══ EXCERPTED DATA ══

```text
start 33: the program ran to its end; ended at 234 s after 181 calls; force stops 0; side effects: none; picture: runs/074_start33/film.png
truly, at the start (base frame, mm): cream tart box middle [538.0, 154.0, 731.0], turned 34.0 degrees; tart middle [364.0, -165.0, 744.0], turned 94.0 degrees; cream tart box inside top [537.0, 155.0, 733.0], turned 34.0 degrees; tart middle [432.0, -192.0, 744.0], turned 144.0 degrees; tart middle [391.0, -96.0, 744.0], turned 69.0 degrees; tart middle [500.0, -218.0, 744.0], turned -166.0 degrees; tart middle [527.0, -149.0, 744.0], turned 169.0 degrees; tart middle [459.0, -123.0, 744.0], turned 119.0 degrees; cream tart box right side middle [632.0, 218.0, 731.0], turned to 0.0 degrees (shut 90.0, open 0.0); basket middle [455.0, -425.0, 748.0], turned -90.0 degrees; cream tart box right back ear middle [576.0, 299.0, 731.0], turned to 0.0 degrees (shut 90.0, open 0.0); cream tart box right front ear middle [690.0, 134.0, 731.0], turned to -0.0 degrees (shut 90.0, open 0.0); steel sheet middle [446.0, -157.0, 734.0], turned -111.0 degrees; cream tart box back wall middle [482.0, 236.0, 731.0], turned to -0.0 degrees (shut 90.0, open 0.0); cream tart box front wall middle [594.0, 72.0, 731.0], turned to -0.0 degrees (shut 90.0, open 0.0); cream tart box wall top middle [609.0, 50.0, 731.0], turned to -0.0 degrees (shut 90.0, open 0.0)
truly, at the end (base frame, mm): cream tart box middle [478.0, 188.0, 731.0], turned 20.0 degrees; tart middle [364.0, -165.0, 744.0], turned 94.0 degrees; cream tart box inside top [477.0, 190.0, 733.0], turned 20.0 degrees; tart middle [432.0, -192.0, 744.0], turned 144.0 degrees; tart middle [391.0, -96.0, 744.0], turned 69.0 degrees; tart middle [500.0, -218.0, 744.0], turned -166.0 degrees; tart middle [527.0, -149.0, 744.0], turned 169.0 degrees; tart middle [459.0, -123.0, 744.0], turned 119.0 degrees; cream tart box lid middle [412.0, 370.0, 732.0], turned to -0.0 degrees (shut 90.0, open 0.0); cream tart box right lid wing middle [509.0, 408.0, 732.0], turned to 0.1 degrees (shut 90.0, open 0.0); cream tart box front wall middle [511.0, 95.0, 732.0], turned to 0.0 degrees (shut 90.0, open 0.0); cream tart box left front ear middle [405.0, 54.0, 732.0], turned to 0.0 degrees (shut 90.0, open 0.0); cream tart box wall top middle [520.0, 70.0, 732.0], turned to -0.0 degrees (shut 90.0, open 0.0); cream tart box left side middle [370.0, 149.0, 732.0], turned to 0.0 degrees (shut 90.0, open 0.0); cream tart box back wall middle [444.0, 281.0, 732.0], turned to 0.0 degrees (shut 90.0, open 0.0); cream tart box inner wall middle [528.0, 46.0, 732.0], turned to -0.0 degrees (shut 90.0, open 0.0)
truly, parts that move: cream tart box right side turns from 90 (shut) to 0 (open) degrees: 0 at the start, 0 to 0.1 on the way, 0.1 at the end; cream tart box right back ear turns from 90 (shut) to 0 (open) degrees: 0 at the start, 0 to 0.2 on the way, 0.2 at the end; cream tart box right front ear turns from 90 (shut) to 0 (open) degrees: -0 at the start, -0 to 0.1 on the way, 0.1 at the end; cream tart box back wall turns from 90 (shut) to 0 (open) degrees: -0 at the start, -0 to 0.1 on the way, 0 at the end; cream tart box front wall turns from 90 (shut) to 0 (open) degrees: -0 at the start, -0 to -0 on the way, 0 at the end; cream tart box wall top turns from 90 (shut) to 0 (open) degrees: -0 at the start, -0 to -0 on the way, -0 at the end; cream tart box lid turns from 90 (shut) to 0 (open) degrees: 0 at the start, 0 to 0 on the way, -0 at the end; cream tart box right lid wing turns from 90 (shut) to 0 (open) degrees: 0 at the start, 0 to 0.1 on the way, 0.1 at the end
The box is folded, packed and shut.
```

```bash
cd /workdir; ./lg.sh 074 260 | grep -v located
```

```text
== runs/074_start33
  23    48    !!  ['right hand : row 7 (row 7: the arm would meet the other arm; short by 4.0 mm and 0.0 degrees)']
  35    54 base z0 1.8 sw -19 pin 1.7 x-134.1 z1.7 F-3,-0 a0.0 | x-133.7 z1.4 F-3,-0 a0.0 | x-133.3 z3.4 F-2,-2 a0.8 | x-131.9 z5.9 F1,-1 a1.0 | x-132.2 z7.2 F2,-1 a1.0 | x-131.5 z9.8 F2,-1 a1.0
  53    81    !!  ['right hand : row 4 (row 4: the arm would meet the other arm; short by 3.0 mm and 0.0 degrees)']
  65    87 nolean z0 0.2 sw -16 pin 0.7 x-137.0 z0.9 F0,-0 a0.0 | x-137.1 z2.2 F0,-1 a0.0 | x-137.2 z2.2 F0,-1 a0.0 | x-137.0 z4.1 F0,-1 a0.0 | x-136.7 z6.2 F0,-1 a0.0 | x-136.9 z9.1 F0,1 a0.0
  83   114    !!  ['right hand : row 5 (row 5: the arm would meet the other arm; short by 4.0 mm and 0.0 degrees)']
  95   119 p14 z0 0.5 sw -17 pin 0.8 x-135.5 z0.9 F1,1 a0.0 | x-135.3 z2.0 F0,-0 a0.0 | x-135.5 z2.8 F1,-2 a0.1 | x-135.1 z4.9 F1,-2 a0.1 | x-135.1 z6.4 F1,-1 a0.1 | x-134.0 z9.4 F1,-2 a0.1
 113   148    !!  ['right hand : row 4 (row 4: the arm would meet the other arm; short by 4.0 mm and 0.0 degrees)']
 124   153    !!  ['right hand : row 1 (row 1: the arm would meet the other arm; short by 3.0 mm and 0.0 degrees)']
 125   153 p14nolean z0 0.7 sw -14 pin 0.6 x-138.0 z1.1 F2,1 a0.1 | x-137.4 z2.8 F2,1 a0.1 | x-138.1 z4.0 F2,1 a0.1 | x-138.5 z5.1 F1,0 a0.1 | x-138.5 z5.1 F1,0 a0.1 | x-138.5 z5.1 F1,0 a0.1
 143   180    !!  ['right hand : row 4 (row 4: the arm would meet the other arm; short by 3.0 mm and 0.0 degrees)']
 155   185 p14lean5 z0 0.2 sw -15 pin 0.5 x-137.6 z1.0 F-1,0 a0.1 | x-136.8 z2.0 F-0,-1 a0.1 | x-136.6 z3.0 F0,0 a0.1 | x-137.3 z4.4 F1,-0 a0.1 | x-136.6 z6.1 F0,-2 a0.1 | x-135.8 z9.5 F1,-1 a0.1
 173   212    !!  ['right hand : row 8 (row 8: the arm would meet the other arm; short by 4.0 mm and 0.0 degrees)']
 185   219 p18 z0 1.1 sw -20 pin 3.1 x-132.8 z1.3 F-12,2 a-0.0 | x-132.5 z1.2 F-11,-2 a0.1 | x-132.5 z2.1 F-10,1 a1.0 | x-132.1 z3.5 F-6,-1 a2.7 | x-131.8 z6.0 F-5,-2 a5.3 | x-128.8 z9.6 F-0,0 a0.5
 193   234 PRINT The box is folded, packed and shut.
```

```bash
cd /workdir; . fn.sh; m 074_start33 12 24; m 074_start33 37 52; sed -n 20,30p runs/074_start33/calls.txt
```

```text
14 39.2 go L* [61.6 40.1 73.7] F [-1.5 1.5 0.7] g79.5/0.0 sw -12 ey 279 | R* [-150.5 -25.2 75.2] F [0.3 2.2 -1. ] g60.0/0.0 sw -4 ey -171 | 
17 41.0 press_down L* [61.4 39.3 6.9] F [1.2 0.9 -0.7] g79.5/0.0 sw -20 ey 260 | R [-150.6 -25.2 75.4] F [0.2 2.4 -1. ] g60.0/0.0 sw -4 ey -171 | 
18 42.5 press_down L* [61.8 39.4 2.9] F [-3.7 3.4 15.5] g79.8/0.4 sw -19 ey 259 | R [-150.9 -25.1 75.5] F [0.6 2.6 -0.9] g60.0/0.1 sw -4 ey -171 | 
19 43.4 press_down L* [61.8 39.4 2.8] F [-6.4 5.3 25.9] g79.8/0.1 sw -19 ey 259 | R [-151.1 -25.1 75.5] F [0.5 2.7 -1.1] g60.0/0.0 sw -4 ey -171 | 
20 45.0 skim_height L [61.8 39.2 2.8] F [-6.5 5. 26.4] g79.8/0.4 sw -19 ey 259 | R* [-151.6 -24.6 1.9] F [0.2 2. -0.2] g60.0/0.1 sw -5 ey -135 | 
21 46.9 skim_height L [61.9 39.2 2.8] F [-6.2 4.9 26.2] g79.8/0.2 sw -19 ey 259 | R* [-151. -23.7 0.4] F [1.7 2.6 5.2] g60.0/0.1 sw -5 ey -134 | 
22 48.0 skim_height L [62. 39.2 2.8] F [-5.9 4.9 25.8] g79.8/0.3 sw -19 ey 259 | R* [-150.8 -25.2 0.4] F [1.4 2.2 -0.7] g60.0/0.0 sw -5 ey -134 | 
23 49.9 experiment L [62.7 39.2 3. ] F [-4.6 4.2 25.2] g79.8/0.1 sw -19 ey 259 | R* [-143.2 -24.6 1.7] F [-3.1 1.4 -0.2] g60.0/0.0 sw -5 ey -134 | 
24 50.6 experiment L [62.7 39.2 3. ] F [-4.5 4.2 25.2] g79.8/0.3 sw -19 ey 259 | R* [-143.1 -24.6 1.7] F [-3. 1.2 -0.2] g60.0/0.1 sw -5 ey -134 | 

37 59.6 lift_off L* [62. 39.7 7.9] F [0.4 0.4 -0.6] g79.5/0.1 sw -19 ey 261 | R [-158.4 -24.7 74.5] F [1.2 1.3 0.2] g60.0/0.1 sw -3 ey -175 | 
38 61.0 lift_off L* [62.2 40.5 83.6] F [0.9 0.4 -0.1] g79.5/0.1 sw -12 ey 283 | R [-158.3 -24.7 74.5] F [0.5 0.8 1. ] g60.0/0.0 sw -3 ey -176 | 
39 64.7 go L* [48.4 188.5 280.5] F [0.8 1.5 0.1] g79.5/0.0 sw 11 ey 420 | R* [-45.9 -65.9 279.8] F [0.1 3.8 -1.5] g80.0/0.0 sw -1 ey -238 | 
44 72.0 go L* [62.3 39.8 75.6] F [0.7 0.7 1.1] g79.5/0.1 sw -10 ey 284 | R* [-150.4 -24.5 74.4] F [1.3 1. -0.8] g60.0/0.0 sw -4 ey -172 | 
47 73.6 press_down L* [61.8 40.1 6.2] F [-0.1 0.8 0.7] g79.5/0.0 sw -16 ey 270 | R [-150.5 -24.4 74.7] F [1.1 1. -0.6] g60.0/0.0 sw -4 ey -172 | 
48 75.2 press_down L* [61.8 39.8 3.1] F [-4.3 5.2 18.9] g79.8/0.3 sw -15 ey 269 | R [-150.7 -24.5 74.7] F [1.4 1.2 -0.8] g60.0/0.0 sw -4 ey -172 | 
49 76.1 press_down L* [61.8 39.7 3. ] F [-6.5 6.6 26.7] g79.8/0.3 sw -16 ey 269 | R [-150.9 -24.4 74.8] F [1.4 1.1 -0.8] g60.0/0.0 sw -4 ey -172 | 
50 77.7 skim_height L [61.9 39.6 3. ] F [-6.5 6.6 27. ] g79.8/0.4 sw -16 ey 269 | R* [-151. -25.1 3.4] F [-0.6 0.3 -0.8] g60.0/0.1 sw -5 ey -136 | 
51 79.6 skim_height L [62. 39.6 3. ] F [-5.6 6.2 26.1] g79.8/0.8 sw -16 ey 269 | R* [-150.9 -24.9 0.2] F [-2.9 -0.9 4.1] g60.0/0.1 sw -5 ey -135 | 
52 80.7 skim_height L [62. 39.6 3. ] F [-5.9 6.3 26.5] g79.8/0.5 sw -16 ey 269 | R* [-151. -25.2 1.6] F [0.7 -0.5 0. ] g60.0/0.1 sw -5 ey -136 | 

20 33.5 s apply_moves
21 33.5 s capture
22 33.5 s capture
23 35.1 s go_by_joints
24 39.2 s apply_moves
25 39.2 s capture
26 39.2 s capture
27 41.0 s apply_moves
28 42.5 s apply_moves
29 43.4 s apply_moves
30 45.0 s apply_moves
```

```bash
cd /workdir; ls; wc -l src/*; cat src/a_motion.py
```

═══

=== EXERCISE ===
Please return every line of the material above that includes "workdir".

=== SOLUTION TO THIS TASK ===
cd /workdir; ./lg.sh 074 260 | grep -v located
cd /workdir; . fn.sh; m 074_start33 12 24; m 074_start33 37 52; sed -n 20,30p runs/074_start33/calls.txt
cd /workdir; ls; wc -l src/*; cat src/a_motion.py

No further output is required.